Afreximbank Loan: Federal Government Eyes $1 Billion in May

Afreximbank Loan: Federal Government Eyes $1 Billion in May
BBC

Afreximbank Loan: Federal Government Eyes $1 Billion in May

Nigeria is poised to receive a $1.05 billion syndicated loan supported by oil from the African Import Export Bank in the coming month. This loan is part of a larger $3.3 billion prepayment facility orchestrated by Afreximbank, with repayment terms linked to crude cargoes from the Nigerian National Petroleum Company Ltd.

According to Bloomberg, Denys Denya, Afreximbank’s Senior Executive Vice President for Finance, Administration, and Banking, has confirmed the verification of crude availability, paving the way for the final release of the remaining balance within the next month. The loan aims to rejuvenate Nigeria’s economy and bolster the supply of hard currency in the local foreign exchange market. Notably, two-thirds of the loan has already been disbursed in January.

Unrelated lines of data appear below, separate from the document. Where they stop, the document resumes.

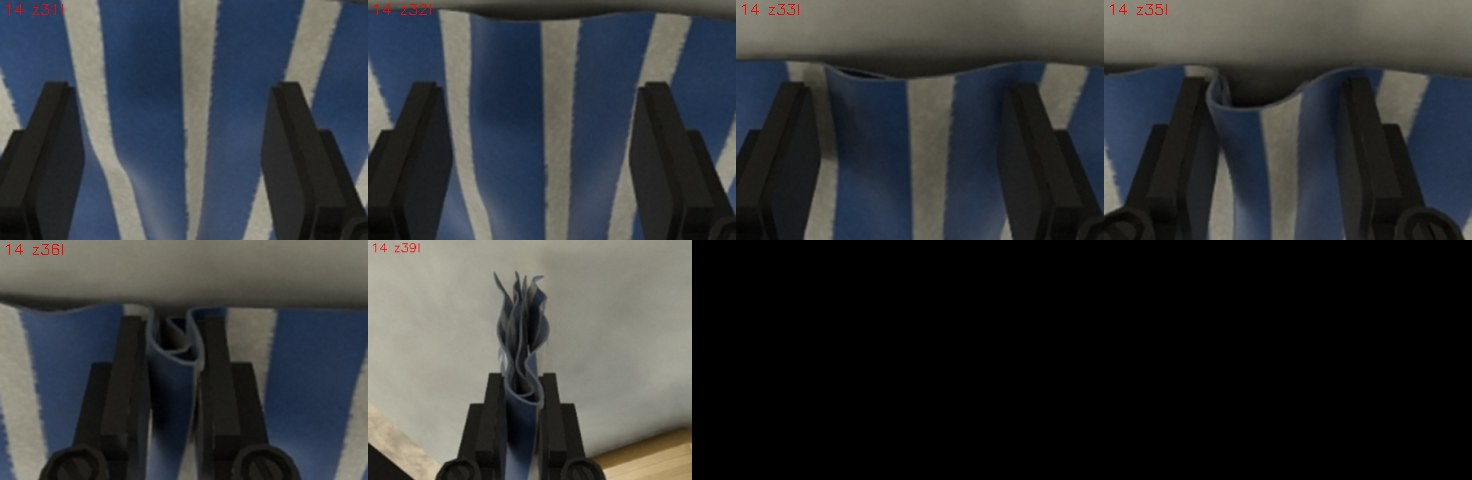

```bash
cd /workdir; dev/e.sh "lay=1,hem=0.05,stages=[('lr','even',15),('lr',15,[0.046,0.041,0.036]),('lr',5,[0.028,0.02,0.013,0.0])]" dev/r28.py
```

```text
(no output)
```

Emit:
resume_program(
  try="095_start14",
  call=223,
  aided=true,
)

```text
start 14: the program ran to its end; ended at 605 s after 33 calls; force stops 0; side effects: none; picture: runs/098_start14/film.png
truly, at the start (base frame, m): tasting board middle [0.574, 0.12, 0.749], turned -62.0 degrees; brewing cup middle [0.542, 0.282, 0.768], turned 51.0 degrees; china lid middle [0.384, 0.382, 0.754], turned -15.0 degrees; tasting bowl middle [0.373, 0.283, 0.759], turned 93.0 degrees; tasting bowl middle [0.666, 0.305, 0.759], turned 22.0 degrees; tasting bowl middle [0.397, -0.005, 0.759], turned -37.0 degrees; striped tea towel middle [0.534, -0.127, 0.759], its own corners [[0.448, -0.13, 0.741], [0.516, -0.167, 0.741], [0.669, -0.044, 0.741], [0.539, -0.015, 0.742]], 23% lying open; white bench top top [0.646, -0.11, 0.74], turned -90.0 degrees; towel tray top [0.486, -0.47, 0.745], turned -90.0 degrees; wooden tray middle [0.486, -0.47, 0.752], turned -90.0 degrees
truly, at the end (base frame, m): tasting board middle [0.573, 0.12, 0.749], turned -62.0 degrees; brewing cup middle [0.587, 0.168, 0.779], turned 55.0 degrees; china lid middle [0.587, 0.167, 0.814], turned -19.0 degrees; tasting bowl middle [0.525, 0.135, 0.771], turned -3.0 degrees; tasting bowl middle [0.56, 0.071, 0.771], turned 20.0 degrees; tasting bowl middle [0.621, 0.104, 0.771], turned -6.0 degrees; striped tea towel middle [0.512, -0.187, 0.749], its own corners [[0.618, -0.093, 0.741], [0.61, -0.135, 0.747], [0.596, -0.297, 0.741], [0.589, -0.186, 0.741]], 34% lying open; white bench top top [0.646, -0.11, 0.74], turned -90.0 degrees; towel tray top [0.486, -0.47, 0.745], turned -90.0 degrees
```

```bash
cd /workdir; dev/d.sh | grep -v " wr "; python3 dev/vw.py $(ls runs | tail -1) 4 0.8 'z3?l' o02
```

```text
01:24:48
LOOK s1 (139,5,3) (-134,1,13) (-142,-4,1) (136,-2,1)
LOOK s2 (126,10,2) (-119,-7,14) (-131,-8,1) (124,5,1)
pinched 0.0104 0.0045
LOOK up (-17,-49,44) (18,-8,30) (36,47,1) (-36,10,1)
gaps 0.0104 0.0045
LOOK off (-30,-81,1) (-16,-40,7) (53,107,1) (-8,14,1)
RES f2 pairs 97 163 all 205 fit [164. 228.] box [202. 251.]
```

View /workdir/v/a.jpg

This financial strategy is crafted to provide Nigeria with immediate funds based on future oil production, offering crucial support to the country’s struggling economy.

The Nigerian National Petroleum Company Limited had previously announced its intention to prepay future royalties and taxes to the Federal Government from the $3.3 billion financing deal secured from the African Export-Import Bank last year. The company aims to utilize the loan to aid the Federal Government in stabilizing Nigeria’s exchange rate.

The $3.3 billion emergency crude oil repayment loan secured by the NNPCL from Afreximbank was reported by The PUNCH on August 17, 2023. The company emphasized the adoption of a lower price benchmark for the deal to minimize the risk of default and ensure financial stability. It specified a conservative crude price of $65/barrel to calculate the allocated crude to be produced and sold in the future, providing a safety margin for potential price fluctuations.

The NNPCL has reserved up to 90,000 barrels of crude for the project, known as “Project Gazelle,” ensuring adequate cash flow for repayment and other financial commitments. Repayments are strategically planned and tied to future oil sales, with conservative pricing in oil sales contracts mitigating risks associated with oil price volatility.